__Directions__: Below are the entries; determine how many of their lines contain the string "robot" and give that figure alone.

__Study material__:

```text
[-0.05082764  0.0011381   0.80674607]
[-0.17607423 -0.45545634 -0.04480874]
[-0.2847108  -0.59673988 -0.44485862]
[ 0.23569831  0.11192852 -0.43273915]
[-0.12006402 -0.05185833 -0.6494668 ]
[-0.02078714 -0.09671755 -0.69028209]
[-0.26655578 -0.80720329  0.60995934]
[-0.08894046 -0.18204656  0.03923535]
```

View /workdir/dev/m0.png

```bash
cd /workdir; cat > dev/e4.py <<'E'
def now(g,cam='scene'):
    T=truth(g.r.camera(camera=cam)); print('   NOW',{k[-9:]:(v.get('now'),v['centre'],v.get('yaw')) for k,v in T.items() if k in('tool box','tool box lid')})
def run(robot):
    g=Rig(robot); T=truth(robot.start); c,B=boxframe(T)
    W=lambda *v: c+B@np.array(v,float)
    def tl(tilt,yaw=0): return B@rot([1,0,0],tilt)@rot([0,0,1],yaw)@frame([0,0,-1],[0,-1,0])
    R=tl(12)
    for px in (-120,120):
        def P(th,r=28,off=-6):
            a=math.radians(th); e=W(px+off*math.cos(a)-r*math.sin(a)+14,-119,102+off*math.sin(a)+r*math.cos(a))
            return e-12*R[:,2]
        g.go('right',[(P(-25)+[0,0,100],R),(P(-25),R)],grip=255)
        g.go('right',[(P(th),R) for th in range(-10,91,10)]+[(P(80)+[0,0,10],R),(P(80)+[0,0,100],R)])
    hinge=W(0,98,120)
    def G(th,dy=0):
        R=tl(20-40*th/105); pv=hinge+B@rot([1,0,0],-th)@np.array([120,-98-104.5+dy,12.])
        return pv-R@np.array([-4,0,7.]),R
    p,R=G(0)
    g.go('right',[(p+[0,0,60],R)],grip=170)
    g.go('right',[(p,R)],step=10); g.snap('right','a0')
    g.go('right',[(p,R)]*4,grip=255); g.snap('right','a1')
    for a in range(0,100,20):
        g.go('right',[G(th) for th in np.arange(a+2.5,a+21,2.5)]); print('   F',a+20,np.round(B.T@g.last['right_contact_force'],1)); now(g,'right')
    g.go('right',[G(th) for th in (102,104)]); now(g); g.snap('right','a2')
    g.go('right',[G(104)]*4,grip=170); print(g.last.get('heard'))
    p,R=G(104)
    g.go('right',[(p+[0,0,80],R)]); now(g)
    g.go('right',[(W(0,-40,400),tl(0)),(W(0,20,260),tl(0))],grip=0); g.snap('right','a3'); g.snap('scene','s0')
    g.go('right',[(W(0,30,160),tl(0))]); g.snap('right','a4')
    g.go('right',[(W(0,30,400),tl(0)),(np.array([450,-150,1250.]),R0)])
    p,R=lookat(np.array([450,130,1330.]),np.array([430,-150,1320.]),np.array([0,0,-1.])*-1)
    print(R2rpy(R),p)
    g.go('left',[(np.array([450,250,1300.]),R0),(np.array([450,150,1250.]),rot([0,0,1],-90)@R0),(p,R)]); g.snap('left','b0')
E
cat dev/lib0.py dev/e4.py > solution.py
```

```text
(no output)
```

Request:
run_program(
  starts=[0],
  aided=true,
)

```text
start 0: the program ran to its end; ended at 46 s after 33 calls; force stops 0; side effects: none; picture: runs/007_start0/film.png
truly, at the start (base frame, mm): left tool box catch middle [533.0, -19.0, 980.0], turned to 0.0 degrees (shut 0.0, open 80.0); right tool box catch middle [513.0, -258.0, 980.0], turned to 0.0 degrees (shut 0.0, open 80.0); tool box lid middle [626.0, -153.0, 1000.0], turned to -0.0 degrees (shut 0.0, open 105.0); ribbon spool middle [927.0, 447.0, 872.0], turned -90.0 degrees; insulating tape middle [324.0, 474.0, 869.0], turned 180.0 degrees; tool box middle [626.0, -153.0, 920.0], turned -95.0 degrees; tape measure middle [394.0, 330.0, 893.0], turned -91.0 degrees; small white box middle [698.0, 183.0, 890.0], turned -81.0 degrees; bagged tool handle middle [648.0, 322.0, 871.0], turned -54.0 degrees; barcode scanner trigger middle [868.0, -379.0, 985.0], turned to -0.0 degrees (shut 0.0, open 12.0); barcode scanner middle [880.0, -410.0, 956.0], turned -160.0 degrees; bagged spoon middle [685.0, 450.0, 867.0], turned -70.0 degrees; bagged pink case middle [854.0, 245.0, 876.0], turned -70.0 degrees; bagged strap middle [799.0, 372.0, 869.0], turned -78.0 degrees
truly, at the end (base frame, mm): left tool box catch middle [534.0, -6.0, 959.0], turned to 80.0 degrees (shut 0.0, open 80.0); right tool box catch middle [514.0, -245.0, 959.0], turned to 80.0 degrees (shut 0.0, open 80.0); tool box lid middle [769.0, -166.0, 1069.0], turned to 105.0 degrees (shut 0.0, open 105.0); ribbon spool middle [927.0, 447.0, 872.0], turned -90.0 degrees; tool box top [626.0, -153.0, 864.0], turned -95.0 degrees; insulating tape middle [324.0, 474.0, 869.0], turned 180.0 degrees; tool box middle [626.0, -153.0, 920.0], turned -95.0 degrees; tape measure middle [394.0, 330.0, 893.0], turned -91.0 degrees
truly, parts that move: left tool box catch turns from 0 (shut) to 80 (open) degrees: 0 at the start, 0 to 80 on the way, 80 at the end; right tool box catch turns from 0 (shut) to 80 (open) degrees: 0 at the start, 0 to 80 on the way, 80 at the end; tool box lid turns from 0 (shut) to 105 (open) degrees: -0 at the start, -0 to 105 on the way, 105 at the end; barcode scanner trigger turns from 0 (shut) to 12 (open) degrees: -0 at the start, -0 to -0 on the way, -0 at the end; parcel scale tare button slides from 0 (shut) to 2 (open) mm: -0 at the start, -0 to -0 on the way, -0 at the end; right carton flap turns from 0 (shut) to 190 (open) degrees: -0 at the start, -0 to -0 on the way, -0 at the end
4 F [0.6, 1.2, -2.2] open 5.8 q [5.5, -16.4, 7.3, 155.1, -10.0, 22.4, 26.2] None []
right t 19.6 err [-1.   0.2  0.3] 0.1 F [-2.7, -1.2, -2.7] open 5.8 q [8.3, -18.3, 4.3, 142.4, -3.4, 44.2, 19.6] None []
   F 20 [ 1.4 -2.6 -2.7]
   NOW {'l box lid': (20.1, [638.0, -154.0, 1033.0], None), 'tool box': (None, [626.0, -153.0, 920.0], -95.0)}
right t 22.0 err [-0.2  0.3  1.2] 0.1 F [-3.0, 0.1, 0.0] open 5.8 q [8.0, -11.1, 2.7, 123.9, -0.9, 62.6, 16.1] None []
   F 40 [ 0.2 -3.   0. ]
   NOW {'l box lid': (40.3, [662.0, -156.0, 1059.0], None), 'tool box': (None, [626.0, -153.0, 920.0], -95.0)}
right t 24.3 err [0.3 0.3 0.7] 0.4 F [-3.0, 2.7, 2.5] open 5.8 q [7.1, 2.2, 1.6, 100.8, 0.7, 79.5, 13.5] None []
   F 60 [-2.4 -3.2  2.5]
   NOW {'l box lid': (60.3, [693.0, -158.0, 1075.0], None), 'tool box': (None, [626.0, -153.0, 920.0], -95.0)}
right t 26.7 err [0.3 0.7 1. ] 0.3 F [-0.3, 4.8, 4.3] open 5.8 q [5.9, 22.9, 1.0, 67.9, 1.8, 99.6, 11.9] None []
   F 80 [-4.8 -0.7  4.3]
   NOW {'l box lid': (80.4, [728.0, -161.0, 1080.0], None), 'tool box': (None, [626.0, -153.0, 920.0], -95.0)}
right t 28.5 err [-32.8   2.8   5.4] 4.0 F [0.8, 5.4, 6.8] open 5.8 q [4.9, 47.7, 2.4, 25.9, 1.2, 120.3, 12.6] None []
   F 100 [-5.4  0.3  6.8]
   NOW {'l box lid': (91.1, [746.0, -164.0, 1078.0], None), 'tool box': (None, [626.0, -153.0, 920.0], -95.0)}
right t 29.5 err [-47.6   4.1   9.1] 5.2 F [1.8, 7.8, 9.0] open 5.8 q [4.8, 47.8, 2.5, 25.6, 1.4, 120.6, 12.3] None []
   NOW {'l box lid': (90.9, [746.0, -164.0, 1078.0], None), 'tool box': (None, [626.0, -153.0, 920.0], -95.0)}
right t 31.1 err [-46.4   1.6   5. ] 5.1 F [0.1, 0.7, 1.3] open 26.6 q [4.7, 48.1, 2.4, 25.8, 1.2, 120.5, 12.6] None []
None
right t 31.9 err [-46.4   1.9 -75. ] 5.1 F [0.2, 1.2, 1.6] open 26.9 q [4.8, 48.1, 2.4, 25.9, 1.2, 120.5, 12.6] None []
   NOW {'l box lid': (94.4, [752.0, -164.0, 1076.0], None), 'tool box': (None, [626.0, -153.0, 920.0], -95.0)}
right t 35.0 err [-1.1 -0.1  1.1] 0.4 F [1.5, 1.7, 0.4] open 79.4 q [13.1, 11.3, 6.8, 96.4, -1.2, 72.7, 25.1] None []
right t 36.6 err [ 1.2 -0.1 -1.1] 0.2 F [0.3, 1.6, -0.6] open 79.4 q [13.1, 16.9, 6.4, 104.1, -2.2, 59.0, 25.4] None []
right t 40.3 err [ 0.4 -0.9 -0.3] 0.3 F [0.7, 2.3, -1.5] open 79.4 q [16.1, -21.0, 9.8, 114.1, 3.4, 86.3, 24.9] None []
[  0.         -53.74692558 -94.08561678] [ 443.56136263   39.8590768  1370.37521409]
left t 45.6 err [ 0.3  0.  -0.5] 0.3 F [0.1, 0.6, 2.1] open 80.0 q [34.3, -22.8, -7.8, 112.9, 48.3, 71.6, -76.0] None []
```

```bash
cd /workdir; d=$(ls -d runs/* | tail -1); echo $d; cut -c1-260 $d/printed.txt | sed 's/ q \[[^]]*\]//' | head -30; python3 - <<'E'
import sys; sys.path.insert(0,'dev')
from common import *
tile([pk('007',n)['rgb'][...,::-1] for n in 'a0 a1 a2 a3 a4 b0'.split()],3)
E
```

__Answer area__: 2